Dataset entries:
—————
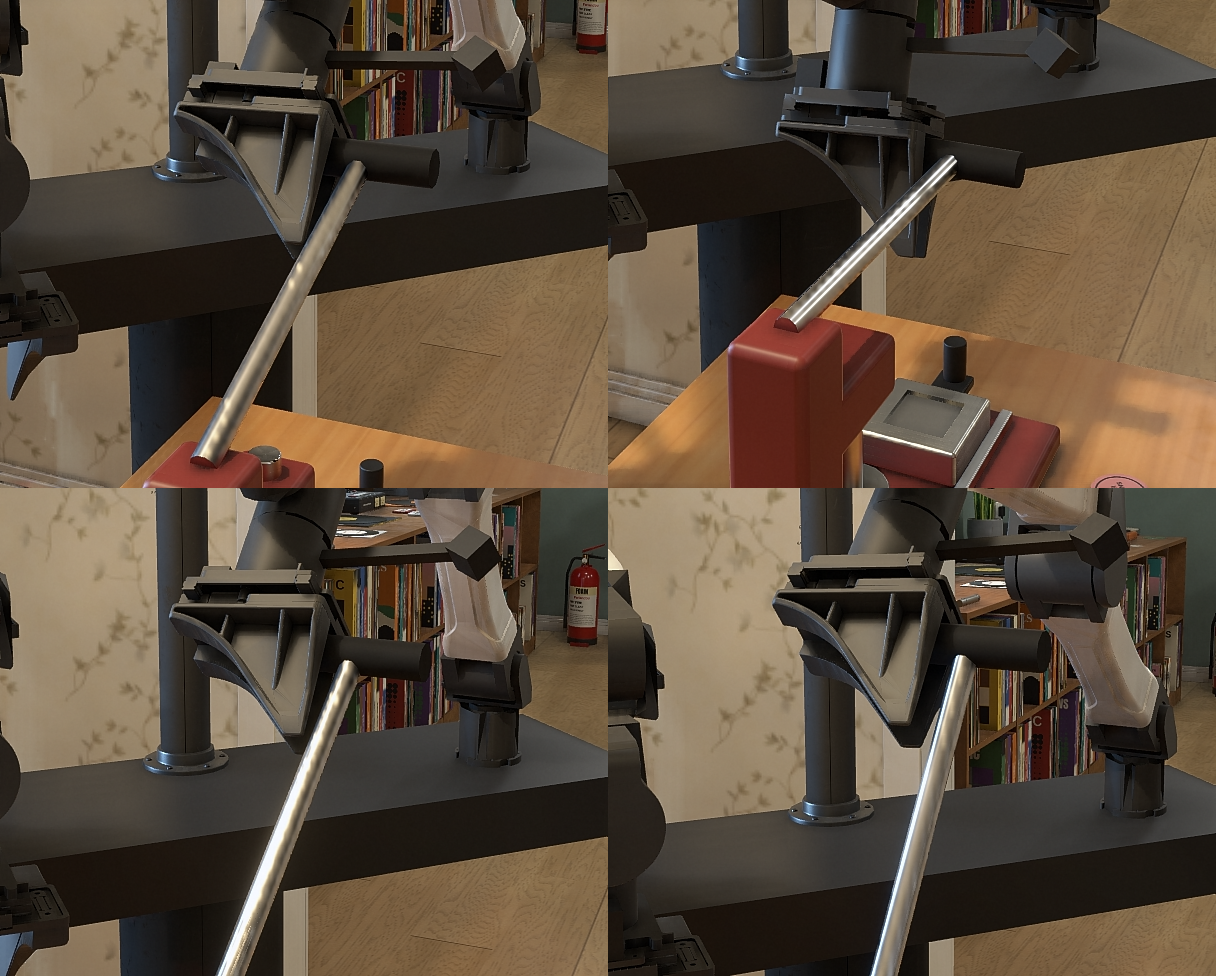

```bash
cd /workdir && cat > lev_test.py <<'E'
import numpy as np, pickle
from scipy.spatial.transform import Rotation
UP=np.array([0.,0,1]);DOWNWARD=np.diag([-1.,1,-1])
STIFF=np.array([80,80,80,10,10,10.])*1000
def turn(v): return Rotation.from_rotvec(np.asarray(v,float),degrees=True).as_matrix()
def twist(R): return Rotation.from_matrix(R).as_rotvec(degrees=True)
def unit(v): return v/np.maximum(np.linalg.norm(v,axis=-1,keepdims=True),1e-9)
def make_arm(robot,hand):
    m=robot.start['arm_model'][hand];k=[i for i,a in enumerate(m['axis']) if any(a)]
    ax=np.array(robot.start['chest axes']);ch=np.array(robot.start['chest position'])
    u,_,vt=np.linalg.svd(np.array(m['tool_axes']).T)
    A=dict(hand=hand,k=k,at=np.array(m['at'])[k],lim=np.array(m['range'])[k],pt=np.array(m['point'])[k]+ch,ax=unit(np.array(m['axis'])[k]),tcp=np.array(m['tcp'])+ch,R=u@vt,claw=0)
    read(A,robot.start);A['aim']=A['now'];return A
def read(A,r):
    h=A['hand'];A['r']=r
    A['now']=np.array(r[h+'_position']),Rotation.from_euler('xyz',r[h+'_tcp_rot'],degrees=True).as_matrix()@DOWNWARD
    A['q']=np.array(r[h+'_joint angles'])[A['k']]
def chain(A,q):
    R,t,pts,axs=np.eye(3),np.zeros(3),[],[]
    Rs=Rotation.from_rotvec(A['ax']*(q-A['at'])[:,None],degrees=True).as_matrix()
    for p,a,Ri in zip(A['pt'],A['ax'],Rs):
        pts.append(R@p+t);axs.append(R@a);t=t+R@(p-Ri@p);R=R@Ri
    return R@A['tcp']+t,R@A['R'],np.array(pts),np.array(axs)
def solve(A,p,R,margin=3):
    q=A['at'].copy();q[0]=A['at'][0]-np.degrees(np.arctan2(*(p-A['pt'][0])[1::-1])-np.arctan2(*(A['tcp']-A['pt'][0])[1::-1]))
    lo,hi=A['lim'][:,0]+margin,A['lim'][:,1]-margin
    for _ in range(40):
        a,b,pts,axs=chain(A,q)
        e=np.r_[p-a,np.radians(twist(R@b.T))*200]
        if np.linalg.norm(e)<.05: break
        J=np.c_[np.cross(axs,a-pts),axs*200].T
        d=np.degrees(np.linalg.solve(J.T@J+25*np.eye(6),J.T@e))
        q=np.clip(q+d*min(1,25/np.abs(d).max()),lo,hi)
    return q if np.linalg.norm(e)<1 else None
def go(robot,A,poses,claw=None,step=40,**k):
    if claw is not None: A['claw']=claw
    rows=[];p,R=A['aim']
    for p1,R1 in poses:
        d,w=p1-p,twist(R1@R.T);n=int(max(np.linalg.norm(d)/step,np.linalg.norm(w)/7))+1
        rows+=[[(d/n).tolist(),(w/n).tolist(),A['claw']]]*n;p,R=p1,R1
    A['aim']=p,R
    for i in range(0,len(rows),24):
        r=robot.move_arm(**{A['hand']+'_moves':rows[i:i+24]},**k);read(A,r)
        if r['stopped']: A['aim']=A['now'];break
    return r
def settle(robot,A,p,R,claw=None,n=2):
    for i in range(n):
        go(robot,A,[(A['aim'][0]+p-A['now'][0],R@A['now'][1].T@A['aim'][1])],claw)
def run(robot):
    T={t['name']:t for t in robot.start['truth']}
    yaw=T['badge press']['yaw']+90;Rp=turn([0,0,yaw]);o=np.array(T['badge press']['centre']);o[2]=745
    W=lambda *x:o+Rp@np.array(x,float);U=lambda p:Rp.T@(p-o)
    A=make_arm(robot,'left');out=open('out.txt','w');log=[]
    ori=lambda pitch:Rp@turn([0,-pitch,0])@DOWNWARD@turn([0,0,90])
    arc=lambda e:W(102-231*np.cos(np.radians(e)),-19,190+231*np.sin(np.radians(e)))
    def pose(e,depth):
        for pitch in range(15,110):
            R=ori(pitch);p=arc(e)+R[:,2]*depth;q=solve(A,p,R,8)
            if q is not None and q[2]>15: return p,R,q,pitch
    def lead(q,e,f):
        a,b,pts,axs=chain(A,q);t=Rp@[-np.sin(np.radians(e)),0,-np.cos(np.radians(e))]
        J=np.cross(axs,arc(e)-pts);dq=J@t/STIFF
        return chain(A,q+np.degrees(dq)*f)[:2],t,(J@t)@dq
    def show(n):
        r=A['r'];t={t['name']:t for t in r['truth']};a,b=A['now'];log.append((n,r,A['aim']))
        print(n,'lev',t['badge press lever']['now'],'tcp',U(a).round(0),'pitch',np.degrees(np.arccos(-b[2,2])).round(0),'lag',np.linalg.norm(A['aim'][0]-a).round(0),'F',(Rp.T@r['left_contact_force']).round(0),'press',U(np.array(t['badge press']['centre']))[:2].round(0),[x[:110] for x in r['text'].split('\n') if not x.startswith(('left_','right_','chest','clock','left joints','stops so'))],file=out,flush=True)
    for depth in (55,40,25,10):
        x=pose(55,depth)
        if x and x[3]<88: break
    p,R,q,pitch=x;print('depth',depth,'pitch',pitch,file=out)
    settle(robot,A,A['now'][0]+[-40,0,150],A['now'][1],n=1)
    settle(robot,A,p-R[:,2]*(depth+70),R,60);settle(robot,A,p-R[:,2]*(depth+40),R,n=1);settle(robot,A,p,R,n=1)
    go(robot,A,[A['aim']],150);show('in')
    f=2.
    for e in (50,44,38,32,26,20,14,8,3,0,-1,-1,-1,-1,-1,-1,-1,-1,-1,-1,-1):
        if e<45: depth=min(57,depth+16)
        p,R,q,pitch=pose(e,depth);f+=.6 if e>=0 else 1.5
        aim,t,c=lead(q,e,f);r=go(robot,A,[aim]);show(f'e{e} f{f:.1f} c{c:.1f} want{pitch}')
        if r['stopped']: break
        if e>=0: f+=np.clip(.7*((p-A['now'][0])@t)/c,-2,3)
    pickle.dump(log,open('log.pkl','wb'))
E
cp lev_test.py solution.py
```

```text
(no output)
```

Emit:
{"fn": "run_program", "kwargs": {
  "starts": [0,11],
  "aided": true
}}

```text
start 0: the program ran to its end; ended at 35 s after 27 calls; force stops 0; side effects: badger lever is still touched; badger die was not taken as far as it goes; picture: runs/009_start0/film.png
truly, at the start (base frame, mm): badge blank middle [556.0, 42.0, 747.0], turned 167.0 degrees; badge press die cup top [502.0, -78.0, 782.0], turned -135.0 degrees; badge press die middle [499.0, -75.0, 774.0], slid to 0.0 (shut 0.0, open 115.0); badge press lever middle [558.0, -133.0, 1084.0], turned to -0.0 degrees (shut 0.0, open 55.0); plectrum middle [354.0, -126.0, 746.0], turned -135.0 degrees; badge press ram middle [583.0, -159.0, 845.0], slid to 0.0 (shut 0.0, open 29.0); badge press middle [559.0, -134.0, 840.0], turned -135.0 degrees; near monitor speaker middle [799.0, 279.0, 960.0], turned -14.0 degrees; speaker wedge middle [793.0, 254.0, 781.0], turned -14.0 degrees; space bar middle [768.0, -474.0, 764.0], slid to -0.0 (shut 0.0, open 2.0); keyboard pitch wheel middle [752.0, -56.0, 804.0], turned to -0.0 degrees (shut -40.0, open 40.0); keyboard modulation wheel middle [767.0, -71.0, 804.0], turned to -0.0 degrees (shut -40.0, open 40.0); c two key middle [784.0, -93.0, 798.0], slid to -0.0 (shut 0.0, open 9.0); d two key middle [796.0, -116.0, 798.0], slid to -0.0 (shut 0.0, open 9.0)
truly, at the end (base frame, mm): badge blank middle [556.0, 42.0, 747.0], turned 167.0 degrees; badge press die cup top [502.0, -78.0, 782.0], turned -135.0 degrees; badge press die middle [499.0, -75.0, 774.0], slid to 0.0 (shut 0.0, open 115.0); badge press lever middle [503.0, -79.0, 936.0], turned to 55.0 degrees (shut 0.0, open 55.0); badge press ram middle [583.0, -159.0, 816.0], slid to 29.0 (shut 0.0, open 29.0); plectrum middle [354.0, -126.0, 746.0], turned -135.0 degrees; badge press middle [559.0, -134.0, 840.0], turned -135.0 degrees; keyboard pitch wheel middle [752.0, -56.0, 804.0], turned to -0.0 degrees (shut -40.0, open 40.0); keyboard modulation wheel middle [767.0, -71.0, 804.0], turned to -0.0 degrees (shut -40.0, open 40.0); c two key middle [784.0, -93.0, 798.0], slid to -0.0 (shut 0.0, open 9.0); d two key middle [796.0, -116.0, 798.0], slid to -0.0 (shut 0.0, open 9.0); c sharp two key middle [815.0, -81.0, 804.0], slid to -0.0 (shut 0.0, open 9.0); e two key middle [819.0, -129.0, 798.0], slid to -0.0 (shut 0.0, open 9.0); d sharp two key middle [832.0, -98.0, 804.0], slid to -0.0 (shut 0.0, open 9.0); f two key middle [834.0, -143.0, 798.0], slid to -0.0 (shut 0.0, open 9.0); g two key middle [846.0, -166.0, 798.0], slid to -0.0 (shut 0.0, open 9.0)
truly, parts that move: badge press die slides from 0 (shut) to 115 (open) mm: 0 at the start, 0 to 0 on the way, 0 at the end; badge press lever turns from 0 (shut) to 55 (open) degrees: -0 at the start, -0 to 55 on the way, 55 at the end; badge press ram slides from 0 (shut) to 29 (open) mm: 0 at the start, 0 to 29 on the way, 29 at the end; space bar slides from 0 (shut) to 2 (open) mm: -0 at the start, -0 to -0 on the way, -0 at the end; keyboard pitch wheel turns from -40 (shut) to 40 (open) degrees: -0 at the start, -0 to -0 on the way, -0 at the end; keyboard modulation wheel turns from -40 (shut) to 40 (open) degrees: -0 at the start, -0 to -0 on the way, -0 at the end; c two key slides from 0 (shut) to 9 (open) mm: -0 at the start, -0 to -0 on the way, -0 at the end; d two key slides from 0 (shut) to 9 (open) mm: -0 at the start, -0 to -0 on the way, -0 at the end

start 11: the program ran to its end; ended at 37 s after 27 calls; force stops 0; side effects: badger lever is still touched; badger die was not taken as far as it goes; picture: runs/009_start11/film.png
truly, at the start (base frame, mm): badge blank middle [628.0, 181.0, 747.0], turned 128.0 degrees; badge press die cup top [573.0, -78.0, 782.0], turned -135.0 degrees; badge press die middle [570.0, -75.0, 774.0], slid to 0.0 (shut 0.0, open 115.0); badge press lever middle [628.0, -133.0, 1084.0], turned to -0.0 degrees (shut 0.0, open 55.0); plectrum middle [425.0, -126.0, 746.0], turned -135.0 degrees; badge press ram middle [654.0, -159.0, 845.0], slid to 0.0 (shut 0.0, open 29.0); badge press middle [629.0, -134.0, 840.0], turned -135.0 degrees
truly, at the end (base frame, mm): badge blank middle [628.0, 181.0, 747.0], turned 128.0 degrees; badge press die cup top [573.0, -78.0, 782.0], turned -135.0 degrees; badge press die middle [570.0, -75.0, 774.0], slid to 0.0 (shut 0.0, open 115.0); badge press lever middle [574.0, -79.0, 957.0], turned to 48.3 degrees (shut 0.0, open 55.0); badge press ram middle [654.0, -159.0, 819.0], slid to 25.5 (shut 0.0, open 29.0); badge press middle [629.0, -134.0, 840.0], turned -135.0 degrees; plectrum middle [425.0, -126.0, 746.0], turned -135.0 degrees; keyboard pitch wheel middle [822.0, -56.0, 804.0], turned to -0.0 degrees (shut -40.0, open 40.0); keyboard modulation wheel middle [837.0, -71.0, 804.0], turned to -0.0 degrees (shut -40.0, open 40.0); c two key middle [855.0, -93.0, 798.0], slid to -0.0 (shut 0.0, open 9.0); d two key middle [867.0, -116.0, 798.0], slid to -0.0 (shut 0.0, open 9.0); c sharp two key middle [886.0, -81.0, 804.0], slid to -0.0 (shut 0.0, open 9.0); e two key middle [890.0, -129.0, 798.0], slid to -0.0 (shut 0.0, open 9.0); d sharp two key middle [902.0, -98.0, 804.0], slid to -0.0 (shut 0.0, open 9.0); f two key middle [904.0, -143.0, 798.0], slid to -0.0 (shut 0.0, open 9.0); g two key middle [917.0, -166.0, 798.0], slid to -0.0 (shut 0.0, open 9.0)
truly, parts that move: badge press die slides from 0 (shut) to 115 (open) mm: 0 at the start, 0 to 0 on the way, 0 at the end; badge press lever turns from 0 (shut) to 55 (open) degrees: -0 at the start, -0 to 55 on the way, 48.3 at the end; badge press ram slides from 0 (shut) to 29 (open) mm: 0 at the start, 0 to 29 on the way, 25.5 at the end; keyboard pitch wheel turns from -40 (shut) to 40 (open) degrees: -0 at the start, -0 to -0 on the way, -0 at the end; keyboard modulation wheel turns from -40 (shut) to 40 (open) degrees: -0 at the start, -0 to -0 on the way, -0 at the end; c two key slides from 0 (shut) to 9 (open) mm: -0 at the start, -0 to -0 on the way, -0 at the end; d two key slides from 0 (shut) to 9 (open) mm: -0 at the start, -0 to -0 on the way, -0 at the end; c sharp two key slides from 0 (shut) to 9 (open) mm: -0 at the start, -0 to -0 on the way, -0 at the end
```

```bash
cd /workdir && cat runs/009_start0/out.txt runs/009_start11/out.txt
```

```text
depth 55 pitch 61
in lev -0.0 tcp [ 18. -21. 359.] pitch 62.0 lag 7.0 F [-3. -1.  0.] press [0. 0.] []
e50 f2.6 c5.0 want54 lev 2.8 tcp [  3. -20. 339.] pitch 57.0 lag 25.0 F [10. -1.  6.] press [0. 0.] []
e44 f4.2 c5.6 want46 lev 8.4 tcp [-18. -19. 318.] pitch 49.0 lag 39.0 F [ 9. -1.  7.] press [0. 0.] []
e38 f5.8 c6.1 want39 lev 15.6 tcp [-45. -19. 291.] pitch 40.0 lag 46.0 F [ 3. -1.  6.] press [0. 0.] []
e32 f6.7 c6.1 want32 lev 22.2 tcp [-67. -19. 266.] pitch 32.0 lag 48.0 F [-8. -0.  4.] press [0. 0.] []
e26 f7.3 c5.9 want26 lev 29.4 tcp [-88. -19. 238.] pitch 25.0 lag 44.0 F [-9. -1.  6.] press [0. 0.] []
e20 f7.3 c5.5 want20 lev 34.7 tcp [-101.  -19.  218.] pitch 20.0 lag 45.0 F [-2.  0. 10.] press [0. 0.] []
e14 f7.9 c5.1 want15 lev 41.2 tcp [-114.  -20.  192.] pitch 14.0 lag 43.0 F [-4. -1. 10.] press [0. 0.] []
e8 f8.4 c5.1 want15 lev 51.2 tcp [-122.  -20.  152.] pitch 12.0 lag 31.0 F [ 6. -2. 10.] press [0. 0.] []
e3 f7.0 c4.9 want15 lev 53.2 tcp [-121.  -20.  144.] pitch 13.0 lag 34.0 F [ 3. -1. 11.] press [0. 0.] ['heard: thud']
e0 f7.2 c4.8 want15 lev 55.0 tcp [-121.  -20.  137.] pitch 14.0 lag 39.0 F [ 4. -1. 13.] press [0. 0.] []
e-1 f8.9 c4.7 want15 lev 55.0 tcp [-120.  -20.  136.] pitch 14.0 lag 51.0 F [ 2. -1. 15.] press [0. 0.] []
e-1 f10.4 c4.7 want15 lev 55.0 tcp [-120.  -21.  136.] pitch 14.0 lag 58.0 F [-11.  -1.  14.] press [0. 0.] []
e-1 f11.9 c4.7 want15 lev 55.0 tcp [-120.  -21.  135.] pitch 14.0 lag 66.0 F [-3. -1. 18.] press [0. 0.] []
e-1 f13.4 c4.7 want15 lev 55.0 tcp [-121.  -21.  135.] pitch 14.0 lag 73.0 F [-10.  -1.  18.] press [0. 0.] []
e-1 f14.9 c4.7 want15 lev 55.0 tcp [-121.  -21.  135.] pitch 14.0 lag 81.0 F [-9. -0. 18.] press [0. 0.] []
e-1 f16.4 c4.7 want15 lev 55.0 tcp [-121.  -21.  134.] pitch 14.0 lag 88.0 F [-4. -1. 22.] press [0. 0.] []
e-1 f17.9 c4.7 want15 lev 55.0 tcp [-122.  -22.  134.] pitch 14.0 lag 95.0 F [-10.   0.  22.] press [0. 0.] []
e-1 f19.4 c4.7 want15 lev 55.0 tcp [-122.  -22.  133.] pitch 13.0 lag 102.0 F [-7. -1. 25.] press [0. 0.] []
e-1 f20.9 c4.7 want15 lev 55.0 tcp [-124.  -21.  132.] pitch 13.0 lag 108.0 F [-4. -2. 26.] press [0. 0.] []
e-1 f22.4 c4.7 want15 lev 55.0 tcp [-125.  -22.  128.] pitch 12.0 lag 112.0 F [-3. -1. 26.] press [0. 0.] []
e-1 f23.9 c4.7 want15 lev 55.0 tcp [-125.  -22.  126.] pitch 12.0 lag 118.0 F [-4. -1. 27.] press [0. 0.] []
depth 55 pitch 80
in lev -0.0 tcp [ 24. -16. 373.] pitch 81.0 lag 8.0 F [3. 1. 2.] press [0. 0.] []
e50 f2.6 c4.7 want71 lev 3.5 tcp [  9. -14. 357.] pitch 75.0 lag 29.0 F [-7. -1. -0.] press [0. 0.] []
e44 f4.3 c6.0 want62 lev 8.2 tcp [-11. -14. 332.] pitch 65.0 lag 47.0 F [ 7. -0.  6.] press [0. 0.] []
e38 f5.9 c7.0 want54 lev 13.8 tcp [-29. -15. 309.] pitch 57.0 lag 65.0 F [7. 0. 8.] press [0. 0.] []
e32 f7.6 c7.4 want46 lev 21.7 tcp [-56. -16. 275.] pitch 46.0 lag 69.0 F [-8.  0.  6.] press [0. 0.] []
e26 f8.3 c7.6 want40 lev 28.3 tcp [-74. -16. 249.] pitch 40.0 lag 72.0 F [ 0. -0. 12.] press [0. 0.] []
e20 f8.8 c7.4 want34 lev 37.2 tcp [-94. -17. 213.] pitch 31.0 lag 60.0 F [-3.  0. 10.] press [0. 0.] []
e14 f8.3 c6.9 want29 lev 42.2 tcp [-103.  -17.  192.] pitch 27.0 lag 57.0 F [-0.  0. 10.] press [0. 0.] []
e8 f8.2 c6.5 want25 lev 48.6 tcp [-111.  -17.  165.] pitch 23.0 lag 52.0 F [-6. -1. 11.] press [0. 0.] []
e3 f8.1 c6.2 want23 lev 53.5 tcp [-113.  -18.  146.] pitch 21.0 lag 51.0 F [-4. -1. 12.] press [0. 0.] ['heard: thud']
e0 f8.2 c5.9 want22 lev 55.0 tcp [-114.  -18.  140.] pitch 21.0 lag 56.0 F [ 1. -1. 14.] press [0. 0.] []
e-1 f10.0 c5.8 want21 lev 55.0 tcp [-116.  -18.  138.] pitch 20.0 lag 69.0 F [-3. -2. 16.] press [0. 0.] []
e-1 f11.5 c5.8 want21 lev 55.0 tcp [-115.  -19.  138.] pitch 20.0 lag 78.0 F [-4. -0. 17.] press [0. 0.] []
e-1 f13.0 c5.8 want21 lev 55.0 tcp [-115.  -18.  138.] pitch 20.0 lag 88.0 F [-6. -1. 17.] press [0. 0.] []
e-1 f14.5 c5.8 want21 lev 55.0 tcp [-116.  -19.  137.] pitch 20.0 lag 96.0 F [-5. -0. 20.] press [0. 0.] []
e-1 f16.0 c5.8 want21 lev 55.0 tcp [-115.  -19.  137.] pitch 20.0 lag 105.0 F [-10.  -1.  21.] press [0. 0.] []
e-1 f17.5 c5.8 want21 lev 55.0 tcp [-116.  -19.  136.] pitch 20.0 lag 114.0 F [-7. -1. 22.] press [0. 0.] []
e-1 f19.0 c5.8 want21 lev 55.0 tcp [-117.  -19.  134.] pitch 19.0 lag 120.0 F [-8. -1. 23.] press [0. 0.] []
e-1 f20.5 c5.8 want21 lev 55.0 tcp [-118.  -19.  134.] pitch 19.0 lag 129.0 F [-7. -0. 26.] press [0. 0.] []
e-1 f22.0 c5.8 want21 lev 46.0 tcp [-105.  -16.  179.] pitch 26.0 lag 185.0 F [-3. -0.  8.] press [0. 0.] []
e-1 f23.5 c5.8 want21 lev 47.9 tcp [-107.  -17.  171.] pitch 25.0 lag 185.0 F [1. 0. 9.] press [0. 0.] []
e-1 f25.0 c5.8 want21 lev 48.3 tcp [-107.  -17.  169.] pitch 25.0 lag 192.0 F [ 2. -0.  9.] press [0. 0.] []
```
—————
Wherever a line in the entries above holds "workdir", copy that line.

cd /workdir && cat > lev_test.py <<'E'
cd /workdir && cat runs/009_start0/out.txt runs/009_start11/out.txt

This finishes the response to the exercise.